Иногда я оглядывалась. Задние стекла были залиты грязью, и все-таки мне показалось, что я заметила отблеск света на деревьях. Но Суворов успокоил меня, объяснив, что это всходит луна, и я на какое-то время перестала оглядываться.

Наконец Суворов остановил машину и сказал, что следует осмотреться. Спустившись на подножку, он долго вглядывался в лес и прислушивался. Но вокруг было по-прежнему тихо: ни звука, ни шороха. Ни голоса птицы, ни скрипа деревьев. Впереди все утонуло в кромешной тьме, даже звезды затаились в мохнатых лапах таежных гигантов, нависших над дорогой и заслонивших собой небо. Я поежилась от нехороших предчувствуй. Как бы нам самим не остаться в тайге до утра.

Чего скрывать, мне очень хотелось побыстрее вернуться назад, туда, где сейчас всходила луна, а веселый мужик в тельняшке горланил песни про девушку своей мечты... И если бы Суворов предложил мне возвратиться в Озерки, я бы немедленно согласилась. Я уже смирилась с тем, что наша поездка не удалась и теперь наверняка придется обращаться в милицию и объяснять этому чертову Хрусталеву, с каких это щей я рванула в Озерки.

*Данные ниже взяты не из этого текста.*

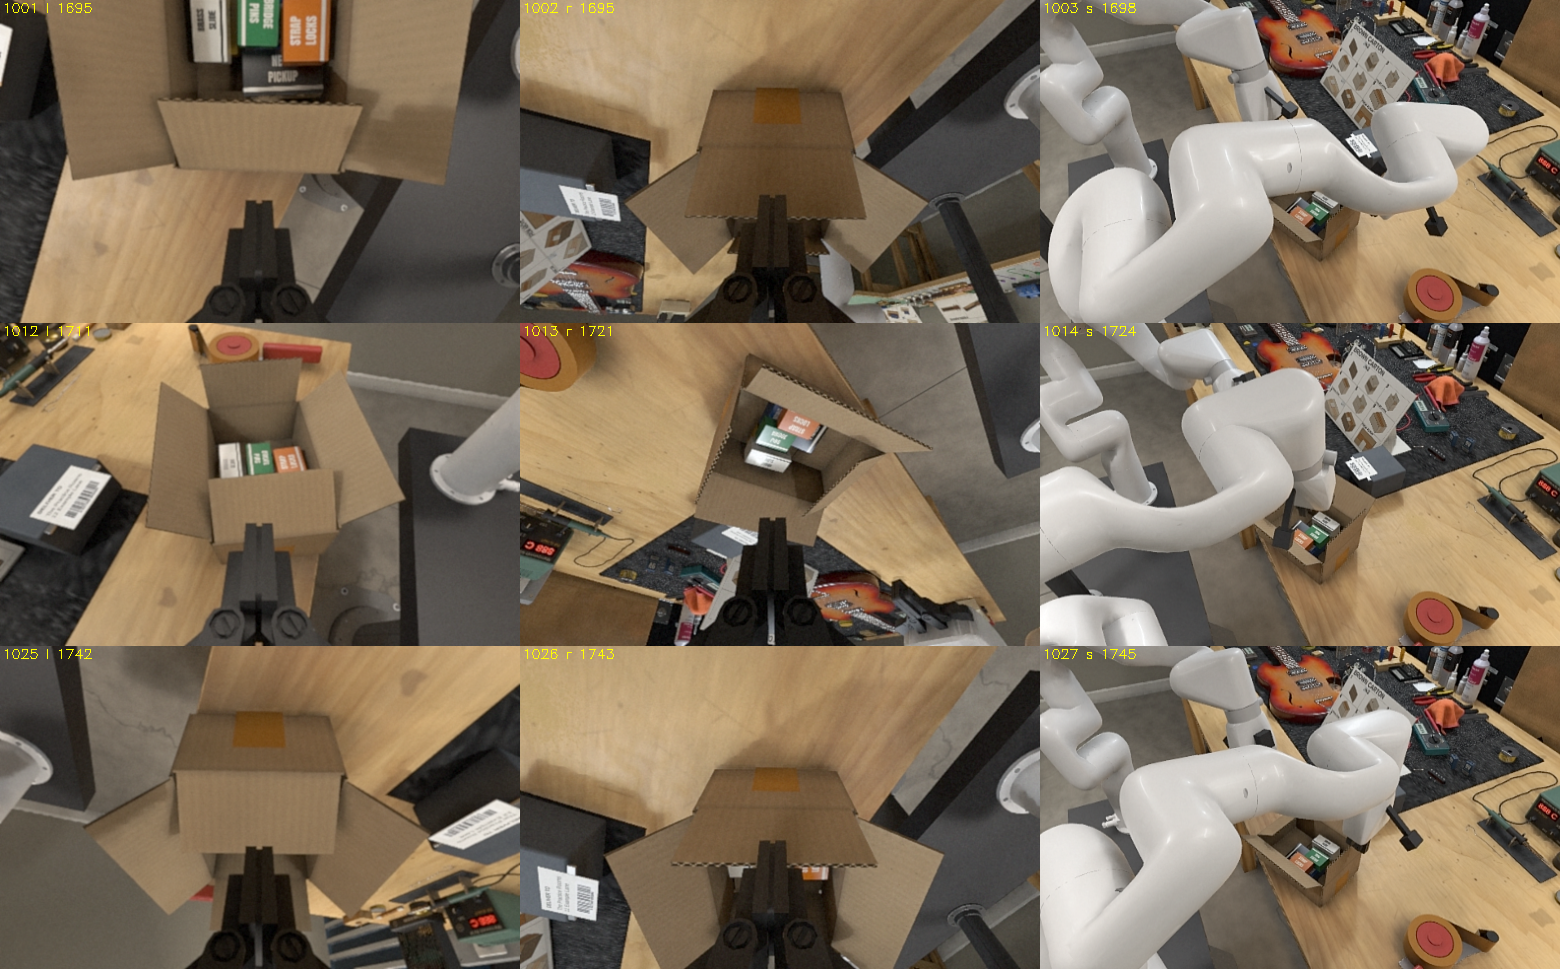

Суворов вернулся в машину, положил руки на рулевое колесо, вопросительно посмотрел на меня и в который раз за день сказал совсем не то, что я хотела услышать:

– Среди деревьев просматривается какая-то проплешина, то ли зимняя дорога, то ли гать... Может... – Он не закончил фразы, потому что неподалеку заплакал ребенок. И тут же смолк. – Это не птица! – сказал вдруг охрипшим голосом Суворов.

– Не птица! – как эхо повторила я.

– Надо проверить. – Суворов открыл дверцу. – Оставайся в машине!

– Нет, я с тобой, – схватила я его за рукав.

– Пошли! Только тихо! И не орать в любом случае! – коротко бросил он, приняв как должное мой порыв. И я подумала, что я для него отнюдь не женщина, а просто соратник, боевой друг, напарник...

Пригнувшись, мой командир бесшумно скользил среди деревьев. Я покорно двигалась следом. Под ногами зачавкала грязь, ноги тотчас промокли. Я вспомнила про резиновые сапоги в багажнике, но подумала, что в них бегать гораздо труднее. А я уже не сомневалась, что побегать нам придется. Через пару минут мы поднялись на небольшой, поросший мхом и травой увал и сразу увидели машину. «Нива» стояла внизу на небольшой поляне, и фары освещали лежавшего на траве человека. Это была женщина. Темные волосы разметались по земле, она валялась как тряпичная кукла, раскинув руки, и не шевелилась. Над ней склонилась Людмила, а от машины шел человек с куском брезента в руках.